Il fut un temps dans ma jeunesse où, quand j’allais rendre visite à ma grand-mère à la Croix-Comtesse, elle me donnait des articles qu’elle avait découpés pour moi dans L’Angérien libre. C’étaient des extraits de l’Inventaire archéologique de l’arrondissement de Saint-Jean d’Angély, par le docteur Jean Texier, qui paraissaient alors en feuilleton dans cet hebdo local. Maintenant revenu habiter au pays, j’entends régulièrement citer cet Inventaire comme un ouvrage de référence sur le patrimoine de la contrée.

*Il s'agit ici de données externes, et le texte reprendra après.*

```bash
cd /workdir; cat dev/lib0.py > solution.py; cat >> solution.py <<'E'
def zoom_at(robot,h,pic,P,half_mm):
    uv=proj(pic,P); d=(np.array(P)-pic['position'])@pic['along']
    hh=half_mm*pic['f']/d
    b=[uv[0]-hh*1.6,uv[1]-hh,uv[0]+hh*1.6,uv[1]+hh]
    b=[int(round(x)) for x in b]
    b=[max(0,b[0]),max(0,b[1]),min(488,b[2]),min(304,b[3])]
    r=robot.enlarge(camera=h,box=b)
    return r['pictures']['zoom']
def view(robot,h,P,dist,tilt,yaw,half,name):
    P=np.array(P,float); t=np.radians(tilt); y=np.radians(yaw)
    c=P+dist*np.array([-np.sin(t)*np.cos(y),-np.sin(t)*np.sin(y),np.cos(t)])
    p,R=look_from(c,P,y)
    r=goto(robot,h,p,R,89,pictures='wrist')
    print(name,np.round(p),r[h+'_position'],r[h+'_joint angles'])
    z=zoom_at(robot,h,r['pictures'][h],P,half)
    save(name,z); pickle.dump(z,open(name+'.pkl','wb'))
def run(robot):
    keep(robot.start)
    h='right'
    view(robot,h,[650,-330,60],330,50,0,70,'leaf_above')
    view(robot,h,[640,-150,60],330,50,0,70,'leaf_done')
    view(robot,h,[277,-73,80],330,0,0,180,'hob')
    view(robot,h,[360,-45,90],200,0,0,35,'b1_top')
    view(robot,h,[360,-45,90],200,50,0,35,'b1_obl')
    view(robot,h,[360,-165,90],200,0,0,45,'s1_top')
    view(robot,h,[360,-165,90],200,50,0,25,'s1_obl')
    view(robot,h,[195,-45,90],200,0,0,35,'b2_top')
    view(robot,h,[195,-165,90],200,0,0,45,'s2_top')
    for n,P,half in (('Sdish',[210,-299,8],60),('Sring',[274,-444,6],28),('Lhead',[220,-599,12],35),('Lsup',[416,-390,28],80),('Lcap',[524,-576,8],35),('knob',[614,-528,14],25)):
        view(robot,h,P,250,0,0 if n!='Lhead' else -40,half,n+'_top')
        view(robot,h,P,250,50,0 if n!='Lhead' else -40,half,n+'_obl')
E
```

En me renseignant j’ai appris que Jean Texier (1879-1953) natif de Varaize, était médecin à Saint-Jean d’Angély, qu’il avait eu un cabinet de consultation dans la rue Rose, qu’il avait été en 1923 un des fondateurs de la Société d’archéologie de Saint-Jean, dont il était par la suite devenu le président, qu’il avait aussi eu des responsabilités dans d’autres sociétés savantes, qu’il avait été médecin-chef de l’hôpital et maire-adjoint de la ville, où il s’était occupé notamment des monuments historiques, et qu’il fut propriétaire du château de Dampierre sur Boutonne. Son bon Inventaire n’a été publié qu’après sa mort par l’imprimerie Brisson, en onze fascicules parus de 1963 à 1982, auxquels s’est ajouté en 1995 un douzième, l’Index des noms de famille cités dans l’oeuvre. L’inventaire est doté d’un long sous-titre (Ses monuments, ses vieilles églises, ses anciennes demeures et ceux qui les ont habitées) qui fait penser aux Vieilles maisons, vieux papiers, de G Lenotre. Ces fascicules sont de modestes livrettes, de format à peu près A5, épaisses de 24 à 69 pages, en moyenne une quarantaine. Elles contiennent principalement des descriptions de bâtiments, parfois d’arides généalogies de propriétaires de châteaux. L’ordre de publication est d’abord hiérarchique (St-Jean et son canton parce qu’ils sont au centre du périmètre), ensuite alphabétique (cantons d’Aulnay, Loulay, Matha, St-Hilaire, St-Savinien, Tonnay-Boutonne). Il est difficile d’en avoir une vue d’ensemble, car les catalogues des bibliothèques tantôt ne possèdent pas la série complète, tantôt livrent les notices en désordre. C’est pourquoi j’en ai dressé une Table des matières ordonnée, que je publie ce mois-ci pour ma Lettre documentaire n° 533.
*
Lettre documentaire 533

TABLE DES MATIERES
pour l’ouvrage du docteur Jean Texier (1879-1953)
INVENTAIRE archéologique de l’arrondissement de Saint-Jean d’Angély : 
ses monuments, ses vieilles églises, ses anciennes demeures et ceux qui les ont habitées
publié dans ladite ville par l’Imprimerie Brisson en 12 fascicules, de 1963 à 1995.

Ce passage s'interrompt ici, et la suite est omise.